If we conceded to Obama now, we could save a bundle.
I'm recoiling, not against the lack of real conservatism burning inside Mitt Romney nor to the fecklessness of the Romney campaign. I recoil against the pointless attacks on Romney by Republicans, conservatives and those who pretend they want Obama to lose.
Example: It was a conservative panel on a conservative network. Last Friday's jobs report was so awful that if you walked up to the sinkhole and yelled downward, "Awful!" you wouldn't hear an echo until the next jobs report. And what did those highly sophisticated panelists talk about? The weakness of this administration's job-generating? Or the exciting new opportunities this failure opens up for Romney? Nowhere near! Their deliberations pinwheeled around "Why is it that even when the ball floats slowly over home plate and Romney takes his heftiest swing, he just can't seem to hit it far enough?"

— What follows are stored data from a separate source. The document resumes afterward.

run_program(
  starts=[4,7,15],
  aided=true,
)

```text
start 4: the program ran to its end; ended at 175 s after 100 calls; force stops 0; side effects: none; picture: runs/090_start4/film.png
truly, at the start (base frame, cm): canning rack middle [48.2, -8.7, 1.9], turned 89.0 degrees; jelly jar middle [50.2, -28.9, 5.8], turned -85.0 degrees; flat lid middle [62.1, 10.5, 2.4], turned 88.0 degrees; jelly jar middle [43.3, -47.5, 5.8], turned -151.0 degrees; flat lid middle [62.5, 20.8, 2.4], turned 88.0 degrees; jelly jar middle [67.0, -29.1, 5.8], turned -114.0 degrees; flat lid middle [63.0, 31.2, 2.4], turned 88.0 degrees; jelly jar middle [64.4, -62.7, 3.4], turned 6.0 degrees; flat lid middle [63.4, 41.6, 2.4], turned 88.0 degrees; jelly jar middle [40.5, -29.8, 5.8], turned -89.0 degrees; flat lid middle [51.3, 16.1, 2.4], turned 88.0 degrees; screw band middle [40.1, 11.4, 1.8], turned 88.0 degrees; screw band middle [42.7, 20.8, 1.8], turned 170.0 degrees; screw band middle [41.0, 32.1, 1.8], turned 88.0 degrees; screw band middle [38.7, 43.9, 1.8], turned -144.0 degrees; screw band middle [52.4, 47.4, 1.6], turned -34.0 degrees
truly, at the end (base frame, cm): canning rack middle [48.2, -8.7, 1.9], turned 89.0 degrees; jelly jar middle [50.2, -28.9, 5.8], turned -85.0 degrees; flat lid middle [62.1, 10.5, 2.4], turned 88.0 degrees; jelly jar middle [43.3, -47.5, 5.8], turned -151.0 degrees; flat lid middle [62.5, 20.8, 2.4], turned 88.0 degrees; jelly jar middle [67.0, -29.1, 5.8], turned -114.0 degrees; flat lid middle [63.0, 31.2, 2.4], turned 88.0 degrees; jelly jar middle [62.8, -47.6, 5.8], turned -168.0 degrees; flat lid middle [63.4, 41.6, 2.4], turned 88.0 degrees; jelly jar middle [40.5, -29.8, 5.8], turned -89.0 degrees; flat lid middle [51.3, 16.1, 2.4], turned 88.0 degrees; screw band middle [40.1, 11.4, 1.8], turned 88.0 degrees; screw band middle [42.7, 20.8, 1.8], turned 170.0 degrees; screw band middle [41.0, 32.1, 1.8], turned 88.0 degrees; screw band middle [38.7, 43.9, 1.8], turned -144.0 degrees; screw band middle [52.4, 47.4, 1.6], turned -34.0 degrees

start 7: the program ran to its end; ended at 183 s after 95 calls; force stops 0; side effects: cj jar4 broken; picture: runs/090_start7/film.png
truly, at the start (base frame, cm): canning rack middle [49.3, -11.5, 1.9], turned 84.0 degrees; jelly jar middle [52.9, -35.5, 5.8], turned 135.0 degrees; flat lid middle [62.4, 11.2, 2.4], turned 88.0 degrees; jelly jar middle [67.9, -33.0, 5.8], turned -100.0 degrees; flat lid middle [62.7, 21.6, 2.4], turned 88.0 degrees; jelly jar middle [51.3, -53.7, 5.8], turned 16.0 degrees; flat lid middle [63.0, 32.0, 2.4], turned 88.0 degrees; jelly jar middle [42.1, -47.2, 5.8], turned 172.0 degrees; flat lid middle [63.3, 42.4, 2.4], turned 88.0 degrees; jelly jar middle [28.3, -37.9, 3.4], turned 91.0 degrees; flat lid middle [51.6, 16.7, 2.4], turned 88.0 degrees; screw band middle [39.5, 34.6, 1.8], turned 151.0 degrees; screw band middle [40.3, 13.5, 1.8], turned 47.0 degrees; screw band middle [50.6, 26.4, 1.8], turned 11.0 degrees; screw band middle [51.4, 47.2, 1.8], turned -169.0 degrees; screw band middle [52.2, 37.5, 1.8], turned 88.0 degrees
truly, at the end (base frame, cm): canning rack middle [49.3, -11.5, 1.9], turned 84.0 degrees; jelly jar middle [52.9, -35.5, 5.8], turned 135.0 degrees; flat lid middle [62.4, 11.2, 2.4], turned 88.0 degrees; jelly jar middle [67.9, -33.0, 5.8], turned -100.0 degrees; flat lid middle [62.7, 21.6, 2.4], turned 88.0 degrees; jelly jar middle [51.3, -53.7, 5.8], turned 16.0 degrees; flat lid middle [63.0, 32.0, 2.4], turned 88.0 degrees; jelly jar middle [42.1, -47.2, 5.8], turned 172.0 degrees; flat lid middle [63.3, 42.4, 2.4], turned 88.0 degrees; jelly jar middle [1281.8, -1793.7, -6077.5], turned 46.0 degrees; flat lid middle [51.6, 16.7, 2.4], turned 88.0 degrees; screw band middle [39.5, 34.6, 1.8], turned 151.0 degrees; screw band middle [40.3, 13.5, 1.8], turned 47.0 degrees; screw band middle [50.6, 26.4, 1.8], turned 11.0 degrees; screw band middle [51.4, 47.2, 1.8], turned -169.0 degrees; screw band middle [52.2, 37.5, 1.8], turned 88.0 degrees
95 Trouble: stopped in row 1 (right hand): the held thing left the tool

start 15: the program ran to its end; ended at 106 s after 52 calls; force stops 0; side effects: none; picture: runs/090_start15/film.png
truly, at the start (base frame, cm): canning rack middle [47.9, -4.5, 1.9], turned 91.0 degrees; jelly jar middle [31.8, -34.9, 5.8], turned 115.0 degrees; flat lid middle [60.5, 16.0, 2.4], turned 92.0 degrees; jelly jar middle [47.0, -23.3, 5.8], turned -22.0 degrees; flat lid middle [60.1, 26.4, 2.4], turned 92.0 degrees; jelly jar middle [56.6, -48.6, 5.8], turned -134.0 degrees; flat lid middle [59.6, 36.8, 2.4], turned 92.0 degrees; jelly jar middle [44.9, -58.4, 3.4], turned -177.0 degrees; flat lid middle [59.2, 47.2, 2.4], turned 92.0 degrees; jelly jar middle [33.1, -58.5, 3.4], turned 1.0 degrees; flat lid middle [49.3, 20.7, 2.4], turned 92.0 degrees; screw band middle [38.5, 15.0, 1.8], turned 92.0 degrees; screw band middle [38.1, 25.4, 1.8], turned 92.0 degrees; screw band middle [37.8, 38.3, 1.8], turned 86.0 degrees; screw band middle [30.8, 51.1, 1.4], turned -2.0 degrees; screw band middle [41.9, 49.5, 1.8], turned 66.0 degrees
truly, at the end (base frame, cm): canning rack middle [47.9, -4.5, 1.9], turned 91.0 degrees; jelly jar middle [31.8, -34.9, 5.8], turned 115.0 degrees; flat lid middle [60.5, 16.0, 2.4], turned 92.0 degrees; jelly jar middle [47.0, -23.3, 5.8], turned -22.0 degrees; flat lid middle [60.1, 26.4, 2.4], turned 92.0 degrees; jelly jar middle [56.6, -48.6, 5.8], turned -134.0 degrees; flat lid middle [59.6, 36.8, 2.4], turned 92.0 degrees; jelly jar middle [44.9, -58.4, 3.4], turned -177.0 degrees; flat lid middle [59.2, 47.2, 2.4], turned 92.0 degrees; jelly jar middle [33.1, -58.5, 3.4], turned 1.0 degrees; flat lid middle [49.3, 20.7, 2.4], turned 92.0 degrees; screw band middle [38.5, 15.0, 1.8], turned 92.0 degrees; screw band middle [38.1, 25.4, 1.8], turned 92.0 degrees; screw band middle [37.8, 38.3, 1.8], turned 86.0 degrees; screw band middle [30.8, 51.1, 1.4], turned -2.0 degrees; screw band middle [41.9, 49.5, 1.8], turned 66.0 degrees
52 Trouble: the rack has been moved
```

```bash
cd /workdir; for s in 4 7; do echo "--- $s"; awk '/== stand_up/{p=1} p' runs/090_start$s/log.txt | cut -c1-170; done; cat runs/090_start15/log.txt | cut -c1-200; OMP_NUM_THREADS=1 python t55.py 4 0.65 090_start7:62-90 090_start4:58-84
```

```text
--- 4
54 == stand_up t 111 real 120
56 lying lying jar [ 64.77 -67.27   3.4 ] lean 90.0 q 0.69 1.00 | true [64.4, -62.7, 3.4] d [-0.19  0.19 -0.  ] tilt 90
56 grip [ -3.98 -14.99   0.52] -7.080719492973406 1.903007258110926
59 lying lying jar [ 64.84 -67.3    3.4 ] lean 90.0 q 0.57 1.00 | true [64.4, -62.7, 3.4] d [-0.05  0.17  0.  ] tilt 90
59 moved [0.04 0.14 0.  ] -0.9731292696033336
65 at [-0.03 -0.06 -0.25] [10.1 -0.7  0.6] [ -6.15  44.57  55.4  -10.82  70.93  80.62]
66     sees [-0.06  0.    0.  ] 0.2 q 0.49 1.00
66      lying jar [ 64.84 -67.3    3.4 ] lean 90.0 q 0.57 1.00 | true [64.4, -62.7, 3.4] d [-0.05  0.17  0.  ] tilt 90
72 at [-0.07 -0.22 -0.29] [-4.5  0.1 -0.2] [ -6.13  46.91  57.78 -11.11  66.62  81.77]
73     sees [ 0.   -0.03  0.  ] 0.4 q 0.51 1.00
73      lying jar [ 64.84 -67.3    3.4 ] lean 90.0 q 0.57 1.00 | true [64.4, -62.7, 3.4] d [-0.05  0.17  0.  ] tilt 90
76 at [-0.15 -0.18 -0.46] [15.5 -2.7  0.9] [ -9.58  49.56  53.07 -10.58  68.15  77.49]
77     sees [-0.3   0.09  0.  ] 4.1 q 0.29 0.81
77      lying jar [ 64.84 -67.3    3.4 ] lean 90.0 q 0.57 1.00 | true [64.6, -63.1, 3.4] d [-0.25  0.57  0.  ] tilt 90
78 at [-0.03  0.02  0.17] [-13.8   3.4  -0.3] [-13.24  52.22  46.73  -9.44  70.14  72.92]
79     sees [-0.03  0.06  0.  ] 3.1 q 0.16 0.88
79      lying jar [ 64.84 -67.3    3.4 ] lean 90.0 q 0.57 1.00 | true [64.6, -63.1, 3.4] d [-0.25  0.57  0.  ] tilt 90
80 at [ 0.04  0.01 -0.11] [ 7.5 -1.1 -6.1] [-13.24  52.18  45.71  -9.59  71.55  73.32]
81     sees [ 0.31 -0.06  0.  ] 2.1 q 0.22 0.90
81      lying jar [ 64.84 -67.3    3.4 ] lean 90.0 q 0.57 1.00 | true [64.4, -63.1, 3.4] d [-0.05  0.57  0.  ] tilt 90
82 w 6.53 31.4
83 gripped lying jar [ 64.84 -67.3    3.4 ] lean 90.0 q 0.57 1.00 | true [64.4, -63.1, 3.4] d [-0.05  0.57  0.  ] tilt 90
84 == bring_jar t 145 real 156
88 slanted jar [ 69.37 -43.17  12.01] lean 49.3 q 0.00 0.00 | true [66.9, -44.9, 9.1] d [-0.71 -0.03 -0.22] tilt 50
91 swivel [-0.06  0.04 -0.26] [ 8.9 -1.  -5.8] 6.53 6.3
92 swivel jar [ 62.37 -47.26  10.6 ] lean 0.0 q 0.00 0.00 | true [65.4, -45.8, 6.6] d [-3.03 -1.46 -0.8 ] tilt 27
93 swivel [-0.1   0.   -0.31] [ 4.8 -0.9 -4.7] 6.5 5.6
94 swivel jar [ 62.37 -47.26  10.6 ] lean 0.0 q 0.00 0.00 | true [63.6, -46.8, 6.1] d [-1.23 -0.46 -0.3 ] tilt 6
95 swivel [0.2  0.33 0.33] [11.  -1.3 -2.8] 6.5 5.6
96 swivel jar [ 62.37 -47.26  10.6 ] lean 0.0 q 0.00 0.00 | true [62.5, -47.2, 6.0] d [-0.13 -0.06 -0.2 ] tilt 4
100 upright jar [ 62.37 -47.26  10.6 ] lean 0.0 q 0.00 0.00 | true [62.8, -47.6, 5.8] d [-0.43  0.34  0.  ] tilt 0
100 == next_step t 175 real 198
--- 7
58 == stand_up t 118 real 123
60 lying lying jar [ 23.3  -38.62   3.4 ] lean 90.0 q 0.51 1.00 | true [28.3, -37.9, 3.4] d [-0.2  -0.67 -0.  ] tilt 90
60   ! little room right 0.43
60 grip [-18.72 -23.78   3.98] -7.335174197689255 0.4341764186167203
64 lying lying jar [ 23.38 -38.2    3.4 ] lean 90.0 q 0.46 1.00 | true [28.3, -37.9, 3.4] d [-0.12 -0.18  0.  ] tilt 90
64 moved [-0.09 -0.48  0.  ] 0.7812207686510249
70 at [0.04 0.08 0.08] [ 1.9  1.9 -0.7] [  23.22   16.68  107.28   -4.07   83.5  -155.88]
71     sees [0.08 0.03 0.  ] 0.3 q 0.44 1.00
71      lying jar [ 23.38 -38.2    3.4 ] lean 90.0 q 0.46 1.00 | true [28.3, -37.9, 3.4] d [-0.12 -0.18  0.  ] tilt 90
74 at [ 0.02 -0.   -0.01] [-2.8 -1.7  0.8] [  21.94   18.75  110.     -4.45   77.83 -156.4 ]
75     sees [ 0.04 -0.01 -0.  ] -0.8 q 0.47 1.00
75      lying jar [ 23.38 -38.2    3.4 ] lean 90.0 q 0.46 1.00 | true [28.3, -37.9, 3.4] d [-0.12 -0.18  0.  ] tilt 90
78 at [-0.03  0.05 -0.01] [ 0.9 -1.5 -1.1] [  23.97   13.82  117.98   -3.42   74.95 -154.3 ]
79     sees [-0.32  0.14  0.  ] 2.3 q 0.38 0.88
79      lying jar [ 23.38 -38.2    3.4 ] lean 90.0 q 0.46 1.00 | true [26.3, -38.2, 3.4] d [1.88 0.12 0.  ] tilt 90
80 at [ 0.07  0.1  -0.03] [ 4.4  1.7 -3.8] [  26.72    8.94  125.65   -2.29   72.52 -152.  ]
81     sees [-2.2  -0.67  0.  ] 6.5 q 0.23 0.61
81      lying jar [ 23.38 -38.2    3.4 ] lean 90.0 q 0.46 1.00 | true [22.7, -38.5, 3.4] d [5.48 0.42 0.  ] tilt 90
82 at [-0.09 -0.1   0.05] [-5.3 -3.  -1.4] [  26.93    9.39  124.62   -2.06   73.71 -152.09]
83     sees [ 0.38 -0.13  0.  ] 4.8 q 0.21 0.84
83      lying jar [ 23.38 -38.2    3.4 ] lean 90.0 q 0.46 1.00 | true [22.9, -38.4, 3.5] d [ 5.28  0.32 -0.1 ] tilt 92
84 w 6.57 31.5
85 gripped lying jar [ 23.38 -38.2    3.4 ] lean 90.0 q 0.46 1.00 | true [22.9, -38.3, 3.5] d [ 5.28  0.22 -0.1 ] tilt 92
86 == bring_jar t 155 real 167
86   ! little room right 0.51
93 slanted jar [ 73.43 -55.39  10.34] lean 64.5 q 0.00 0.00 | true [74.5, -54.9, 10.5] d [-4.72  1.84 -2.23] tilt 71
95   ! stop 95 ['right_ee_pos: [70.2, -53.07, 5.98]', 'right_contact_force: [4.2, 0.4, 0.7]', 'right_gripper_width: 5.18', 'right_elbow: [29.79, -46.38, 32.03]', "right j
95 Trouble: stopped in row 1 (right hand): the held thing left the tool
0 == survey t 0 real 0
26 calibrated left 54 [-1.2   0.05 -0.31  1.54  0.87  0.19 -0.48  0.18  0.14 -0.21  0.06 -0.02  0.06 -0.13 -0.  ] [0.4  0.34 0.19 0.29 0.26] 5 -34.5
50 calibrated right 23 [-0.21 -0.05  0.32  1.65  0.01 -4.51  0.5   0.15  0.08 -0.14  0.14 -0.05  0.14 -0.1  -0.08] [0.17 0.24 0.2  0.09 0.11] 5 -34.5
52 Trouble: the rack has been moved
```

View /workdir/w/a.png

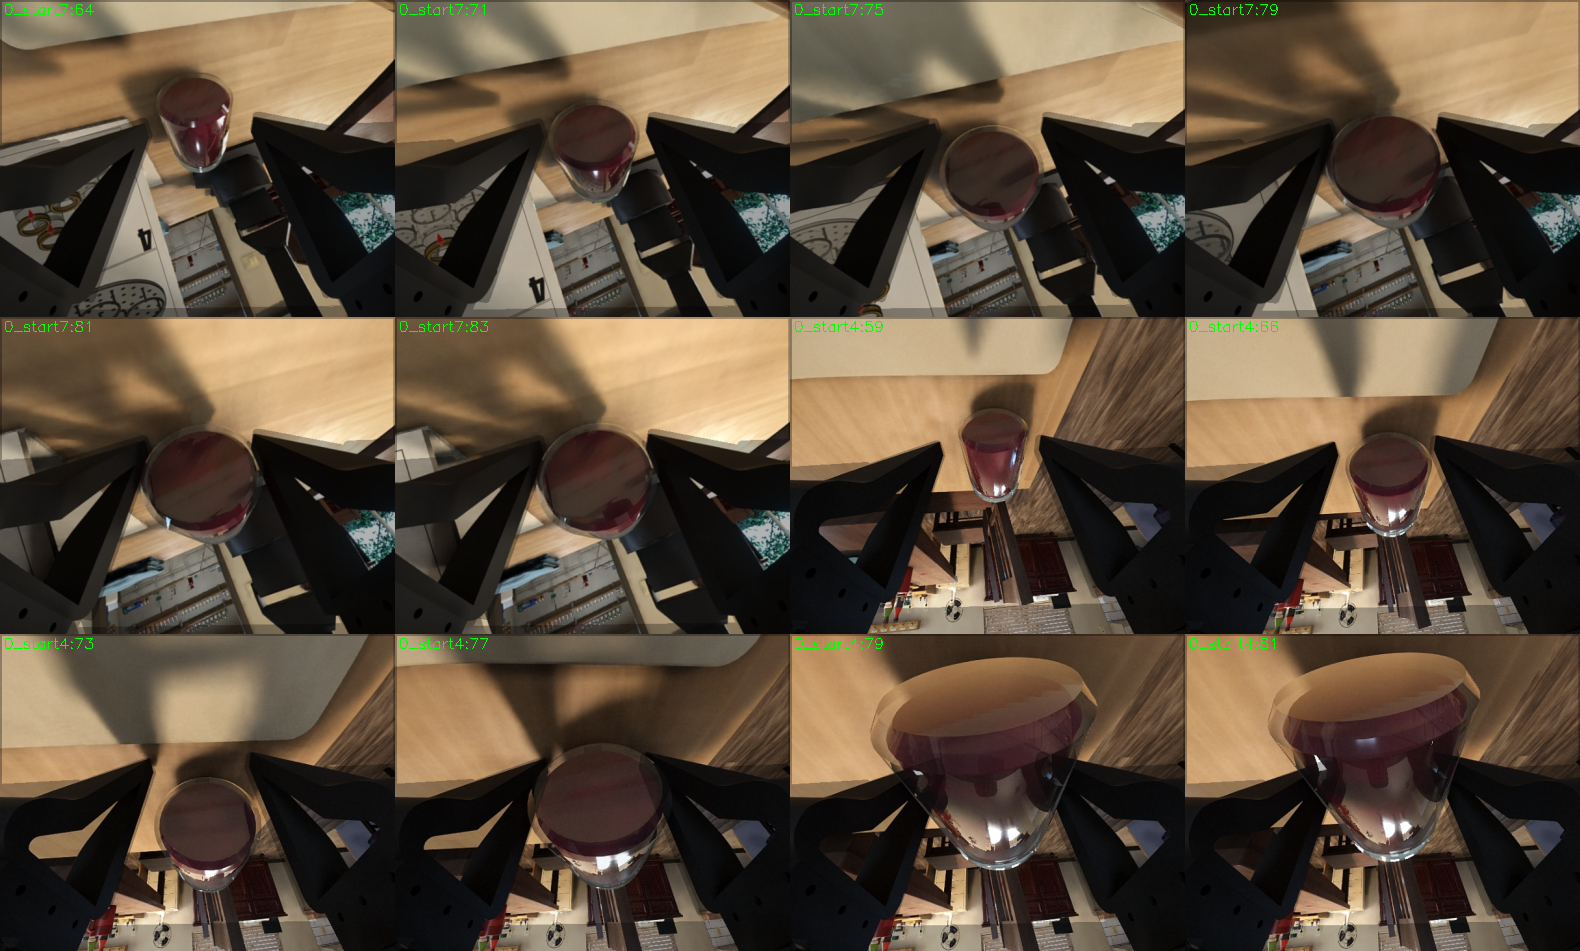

Is blaming the victim some new kind of fun? Is ignoring Obama and his team's failure a kind of journalistic shrewdness beyond my meager abilities to master? Sports will always be more popular than politics because there are scores – frequent, definitive and unargued-with. In politics, we wait up to four years for the score.
Political discussions are almost a hundred percent subjective, fielder's choice; there's no "score" for you to brag about or explain away. That makes it all the more maddening when those you think are your allies haul off and do harmful things unnecessarily. Suppose Rupert Murdoch had simply not said, "Romney should fire his entire staff"; suppose he'd commented on Romney's fundraising success or making a real fight for the battleground states; or suppose Murdoch had said nothing at all; would he be guilty of some cowardly political evasion? Or ignoring some "score"? Absolutely not. And when Murdoch damns the entire Romney team and gets an approving tweet from Jack Welch, Mr. American Business himself, the effect is beyond dismaying. How about devastating? And why? What am I missing?
Romney was far from my first choice as the main challenger to Barack Obama – but now he's the only one who can rid us of Obama. Remember the message from Obama through Russia's then-President Medvedev to Vladimir Putin: "After my election, I'll have more flexibility." "Flexibility" to do what? God forbid we have to find out! I classify an Obama win as a national disaster. Many of you pretend to agree.
So, what's the matter with you? Do you suppose there's some kind of political "heaven" where your eventual admittance will be a lot smoother if you can show you weren't all that keen on Romney in the first place? Are you aware Mitt Romney is the only American with the ways and means to save us all? England begged America, in 1940, when England stood alone, "If you cannot help us, please don't hinder us." That's an apt message from the Romney campaign to all who see the need to stop Obama.
Nobody's asking you to lie, or even spin. Just select which pro-Romney truths glide most comfortably off your tongue and let's hear them; loudly and with enthusiasm. It's no crime to feign enthusiasm, in a worthy cause. Enthusiasm is vital in politics. Your own vote requires no enthusiasm. But your ability to get others to the polls, to donate, to volunteer, to get good things going – that demands enthusiasm. Morale is major. And with early love of Obama gone four years sour, Romney is much better positioned today to generate higher and wilder waves of morale.
If I can show enthusiasm for Romney, without a single day of acting school, you've got no excuse. Blunders. Failures. Disappointments. Cosmic idiocies. We've got them all, and our production rate is sure to climb in these remaining weeks. But that's no excuse for failure to get in there and yell and scream and fight and produce and get it done for Mitt Romney.
This is the most important point I can make, and I'm sorry it's so smoky and abstract. Everybody facing a crisis with the one he wants to marry, or the angry boss, or his frowning military superiors asks himself the same question as sweat trickles down his spine; namely, "Is it too late, or do I still have a chance?"
The good news is, despite everything that's gone wrong and balls not being hit far enough and – horrors! – jet-skiing on vacation, Mitt Romney still has an excellent chance of beating Obama. But that chance can't take many more demands from the likes of Rupert Murdoch to sack the whole crew, seconded by former GE boss Jack Welch, and allegedly conservative TV panelists turning the spotlight on Romney rather than Obama when the June jobs report translates into Obama's Stalingrad, and legions and legions of you still emitting sulfuric fumes about what kind of conservative Romney is and is not.
I have a dream! On Election Night, the anchor-people will interrupt themselves and tell us, "Romney has just been declared inadequately conservative by the Rasmussen, Gallup and Zogby polls; however, he has just crossed the 270 electoral-vote threshold, making an even less conservative candidate the ex-president of the United States."